Non mi soffermo sulle battute sulla malattia mentale, cosa che mi caratterizza da tempo, dato che fra Asperger, Disturbo Ossessivo Compulsivo ed altri grossi paroloni di cui tutti hanno paura non so più come definirmi e forse, forse, non voglio. Non voglio, per la prima volta, erigere un muro fra me ed il mio interlocutore ponendo i mattoni costituiti dalle malattie come divisore.
Santo cielo, inizio a parlare per metafore edilizie come la dottoressa. Sto diventando grave, forse dovrei iniziare ad impegnarmi a guarire, se rischio di frequentarla ancora un po' sono guai. Mi lamento di non guarire e allo stesso tempo vorrei farlo.
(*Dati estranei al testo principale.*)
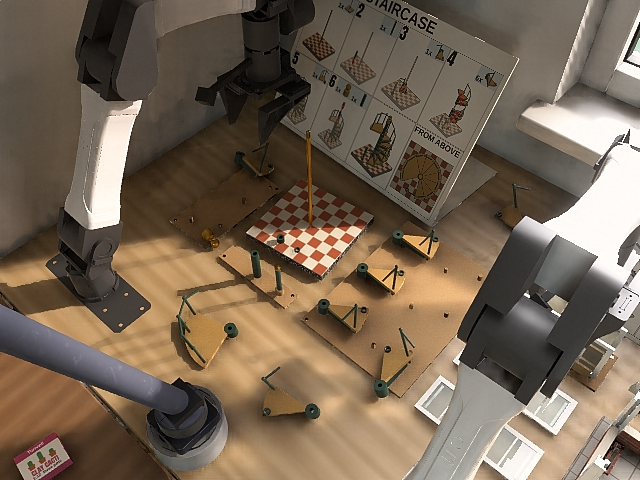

Ma esattamente, cosa ho nel cervello?
Effettivamente, effettivamente, effettivamente, se lo sapessi non starei qui.
"Sono qui da troppo" aggiungo con una risatina veramente imbarazzata ed imbarazzante, volgendo lo sguardo e gli occhi addolciti verso la torta che vedo posarsi attentamente sul tavolo.
E' asimmetrica rispetto ai piatti e ai bicchieri.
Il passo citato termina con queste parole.